TULISAN SEORANG WARTAWAN

jumat 11 mei 2007

Pertarungan Kepentingan di Bumi Dipasena

TULANGBAWANG – Inilah proyek besar Sjamsul Nursalim. Menjadikan Lampung tanah kelahirannya, lokasi pertambakan udang terbesar di dunia. Luas lahan konsesi yang dikuasai dari Lampung Utara (PT Dipasena Citra Darmaja/ DCD) hingga bagian tenggara Sumatera Selatan (PT Wachyuni Mandira/WM) keseluruhan mencapai 186.250 hektare.

Pada masa jayanya di tahun 1996, DCD menyumbang devisa US$ 167 juta dari ekspor udang windu. Bahkan ketika mulai krisis tahun 1997, ekspornya masih menghasilkan US$ 131 juta. Namun malang tak dapat ditolak, krisis moneter menerjang cita-citanya. Kurs rupiah terpuruk, utang yang dalam dolar pun menumpuk. Tapi apakah adil menyalahkan krisis semata? Mengapa WM yang dikelola manajemen dan dengan cara yang sama bisa tetap jalan, sementara DCD terus bergolak? Apa yang salah?

Lahan kedua perusahaan ini hanya dibelah oleh aliran Sungai Mesuji. Namun secara administratif keduanya terpisahkan oleh provinsi yang berbeda. WM berada di Provinsi Sumatera Selatan, sementara DCD di Provinsi Lampung.

Tahun 1998 WM pun sempat mengalami kerusuhan. Ini diawali sekitar 2.000 petambak plasma menuduh manajemen tidak terbuka dan menuntut berbagai hal. Maklum era reformasi, tuntutan keterbukaan dan transparansi pun sampai ke pertambakan.

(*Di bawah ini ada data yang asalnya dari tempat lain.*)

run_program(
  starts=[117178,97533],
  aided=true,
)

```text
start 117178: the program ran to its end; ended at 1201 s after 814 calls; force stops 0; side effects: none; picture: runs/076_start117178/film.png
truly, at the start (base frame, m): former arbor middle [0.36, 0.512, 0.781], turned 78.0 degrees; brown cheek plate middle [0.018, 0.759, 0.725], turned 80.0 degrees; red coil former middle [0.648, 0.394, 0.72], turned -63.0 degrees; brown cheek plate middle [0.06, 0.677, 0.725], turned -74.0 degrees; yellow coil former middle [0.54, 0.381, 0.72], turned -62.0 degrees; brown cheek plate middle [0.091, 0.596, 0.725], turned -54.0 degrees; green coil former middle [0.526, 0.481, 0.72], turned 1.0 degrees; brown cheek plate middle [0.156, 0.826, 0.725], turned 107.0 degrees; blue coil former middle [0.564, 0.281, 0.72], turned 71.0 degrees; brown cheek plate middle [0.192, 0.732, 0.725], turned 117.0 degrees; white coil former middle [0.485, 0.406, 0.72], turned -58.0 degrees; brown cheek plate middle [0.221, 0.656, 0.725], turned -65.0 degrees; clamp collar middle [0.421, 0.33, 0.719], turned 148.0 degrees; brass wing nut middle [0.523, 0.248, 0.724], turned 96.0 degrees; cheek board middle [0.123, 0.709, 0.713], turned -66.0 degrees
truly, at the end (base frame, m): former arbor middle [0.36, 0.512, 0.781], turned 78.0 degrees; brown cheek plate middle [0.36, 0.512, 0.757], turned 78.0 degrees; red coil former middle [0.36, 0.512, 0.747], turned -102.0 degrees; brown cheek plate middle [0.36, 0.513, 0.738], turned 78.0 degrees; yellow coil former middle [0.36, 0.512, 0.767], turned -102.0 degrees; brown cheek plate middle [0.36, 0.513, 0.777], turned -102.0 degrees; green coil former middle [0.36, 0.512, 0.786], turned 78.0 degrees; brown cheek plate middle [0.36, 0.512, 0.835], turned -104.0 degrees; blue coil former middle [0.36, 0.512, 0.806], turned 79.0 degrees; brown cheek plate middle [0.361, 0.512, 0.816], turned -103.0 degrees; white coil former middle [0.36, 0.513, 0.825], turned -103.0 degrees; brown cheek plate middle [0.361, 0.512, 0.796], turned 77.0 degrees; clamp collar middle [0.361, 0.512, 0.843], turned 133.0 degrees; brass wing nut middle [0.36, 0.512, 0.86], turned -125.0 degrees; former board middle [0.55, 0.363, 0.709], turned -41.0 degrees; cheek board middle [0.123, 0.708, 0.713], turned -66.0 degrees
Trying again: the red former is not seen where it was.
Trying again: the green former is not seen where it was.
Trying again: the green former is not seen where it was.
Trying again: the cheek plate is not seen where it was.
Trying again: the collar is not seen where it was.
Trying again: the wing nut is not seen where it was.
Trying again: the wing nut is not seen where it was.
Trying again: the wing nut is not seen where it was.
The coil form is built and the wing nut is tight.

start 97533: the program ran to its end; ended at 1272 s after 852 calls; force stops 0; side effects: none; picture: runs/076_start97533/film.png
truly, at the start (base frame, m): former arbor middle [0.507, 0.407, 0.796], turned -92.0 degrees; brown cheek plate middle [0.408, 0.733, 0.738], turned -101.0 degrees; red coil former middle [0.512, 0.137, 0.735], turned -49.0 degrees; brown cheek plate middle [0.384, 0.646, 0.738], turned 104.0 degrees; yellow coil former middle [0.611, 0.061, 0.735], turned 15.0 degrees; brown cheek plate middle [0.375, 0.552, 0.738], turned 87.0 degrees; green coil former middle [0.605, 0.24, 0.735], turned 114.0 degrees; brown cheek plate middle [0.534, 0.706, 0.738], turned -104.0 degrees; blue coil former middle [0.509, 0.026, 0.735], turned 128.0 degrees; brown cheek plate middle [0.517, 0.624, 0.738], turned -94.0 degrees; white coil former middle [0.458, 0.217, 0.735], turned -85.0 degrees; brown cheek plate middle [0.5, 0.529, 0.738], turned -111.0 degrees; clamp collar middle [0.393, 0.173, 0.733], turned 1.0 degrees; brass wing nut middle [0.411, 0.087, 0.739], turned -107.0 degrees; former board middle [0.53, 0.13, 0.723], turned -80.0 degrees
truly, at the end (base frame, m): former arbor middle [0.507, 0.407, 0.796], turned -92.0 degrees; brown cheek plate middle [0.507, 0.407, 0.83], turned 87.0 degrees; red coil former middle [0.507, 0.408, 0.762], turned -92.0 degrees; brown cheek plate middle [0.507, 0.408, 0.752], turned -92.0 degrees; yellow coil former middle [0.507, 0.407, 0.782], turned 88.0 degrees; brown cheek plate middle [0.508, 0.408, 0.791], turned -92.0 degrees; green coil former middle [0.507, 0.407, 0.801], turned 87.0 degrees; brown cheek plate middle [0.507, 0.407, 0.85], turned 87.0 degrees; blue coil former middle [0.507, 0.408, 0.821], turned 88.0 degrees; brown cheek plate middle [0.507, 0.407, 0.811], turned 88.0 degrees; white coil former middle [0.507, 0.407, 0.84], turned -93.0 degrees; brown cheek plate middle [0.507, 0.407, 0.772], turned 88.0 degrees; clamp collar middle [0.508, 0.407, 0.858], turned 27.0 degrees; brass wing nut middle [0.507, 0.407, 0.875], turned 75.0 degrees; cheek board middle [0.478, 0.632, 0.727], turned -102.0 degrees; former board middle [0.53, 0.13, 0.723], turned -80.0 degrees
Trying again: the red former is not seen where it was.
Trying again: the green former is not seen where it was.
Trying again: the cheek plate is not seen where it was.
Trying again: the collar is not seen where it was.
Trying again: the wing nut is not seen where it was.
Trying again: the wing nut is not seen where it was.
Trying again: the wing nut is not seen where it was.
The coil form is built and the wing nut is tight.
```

Ujung-ujungnya, petambak di Kabupaten Ogan Komering Ilir (OKI) ini naik darah, mengepung kantor manajemen, menjarah sebelum membakar aset-aset perusahaan. Anehnya, di antara petambak sibuk mencari pimpinan yang acap berdialog dengan mereka di lapangan. ”Ini ada pengaruh orang luar, sebab mereka tidak kenal pimpinannya. Kalau petambak betulan, mereka kenal karena sebelum kejadian rutin ada pertemuan dengan Badan Musyawarah Plasma Sementara (BMPS),” tutur Senior Manager WM, Josef Francisico MB yang sebelumnya menangani DCD juga.

Namun reaksi aparat dan pemerintah daerah Sumatera Selatan cepat. Kurang dari tiga hari pasukan dari Marinir diterjunkan mendukung polisi dan aparat Kodim yang melokalisir lokasi. Hukum ditegakkan, para perusuh ditangkap dan diproses secara hukum sehingga masalahnya segera selesai.

Bahkan sekarang hidup DCD bertahan karena pengolahan udang yang dihasilkan WM yang rata-rata 20 ton per hari dari 7.451 tambak. Lahan yang dicadangkan untuk WM berkembang hingga 170.000 Ha, kini baru 42.000 lahan bersih tambak ”Awal tahun 2002 akan mulai pembangunan cold storage plan III kemudian dermaga ekspor. Sebab kalau dibawa ke DCD kendalanya pengangkutan yang tiga kali biayanya melalui air dan terlebih masalah kualitas,” terang General Manager WM, Anta Winarta ketika SH menemui di kantornya.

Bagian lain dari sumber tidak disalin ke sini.